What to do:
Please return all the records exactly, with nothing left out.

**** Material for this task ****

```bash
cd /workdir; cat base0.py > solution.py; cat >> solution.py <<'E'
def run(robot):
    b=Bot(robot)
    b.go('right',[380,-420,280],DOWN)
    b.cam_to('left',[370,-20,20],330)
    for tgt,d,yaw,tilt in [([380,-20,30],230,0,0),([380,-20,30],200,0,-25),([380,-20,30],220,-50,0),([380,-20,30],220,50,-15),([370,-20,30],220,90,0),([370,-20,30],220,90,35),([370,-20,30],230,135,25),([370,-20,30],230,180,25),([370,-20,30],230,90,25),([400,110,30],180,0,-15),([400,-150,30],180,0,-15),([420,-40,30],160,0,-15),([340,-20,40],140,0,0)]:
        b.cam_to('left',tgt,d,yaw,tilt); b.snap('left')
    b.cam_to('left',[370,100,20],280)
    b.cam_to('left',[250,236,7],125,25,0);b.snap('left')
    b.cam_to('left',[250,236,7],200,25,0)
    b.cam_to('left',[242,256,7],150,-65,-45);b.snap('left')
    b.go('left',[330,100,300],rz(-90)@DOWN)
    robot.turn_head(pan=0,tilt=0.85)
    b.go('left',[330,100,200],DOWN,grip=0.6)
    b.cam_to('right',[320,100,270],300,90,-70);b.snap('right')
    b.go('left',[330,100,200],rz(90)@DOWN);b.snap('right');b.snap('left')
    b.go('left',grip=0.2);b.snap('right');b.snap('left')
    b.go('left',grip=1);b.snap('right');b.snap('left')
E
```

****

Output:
```bash
cd /workdir; cat base0.py > solution.py; cat >> solution.py <<'E'
def run(robot):
    b=Bot(robot)
    b.go('right',[380,-420,280],DOWN)
    b.cam_to('left',[370,-20,20],330)
    for tgt,d,yaw,tilt in [([380,-20,30],230,0,0),([380,-20,30],200,0,-25),([380,-20,30],220,-50,0),([380,-20,30],220,50,-15),([370,-20,30],220,90,0),([370,-20,30],220,90,35),([370,-20,30],230,135,25),([370,-20,30],230,180,25),([370,-20,30],230,90,25),([400,110,30],180,0,-15),([400,-150,30],180,0,-15),([420,-40,30],160,0,-15),([340,-20,40],140,0,0)]:
        b.cam_to('left',tgt,d,yaw,tilt); b.snap('left')
    b.cam_to('left',[370,100,20],280)
    b.cam_to('left',[250,236,7],125,25,0);b.snap('left')
    b.cam_to('left',[250,236,7],200,25,0)
    b.cam_to('left',[242,256,7],150,-65,-45);b.snap('left')
    b.go('left',[330,100,300],rz(-90)@DOWN)
    robot.turn_head(pan=0,tilt=0.85)
    b.go('left',[330,100,200],DOWN,grip=0.6)
    b.cam_to('right',[320,100,270],300,90,-70);b.snap('right')
    b.go('left',[330,100,200],rz(90)@DOWN);b.snap('right');b.snap('left')
    b.go('left',grip=0.2);b.snap('right');b.snap('left')
    b.go('left',grip=1);b.snap('right');b.snap('left')
E
```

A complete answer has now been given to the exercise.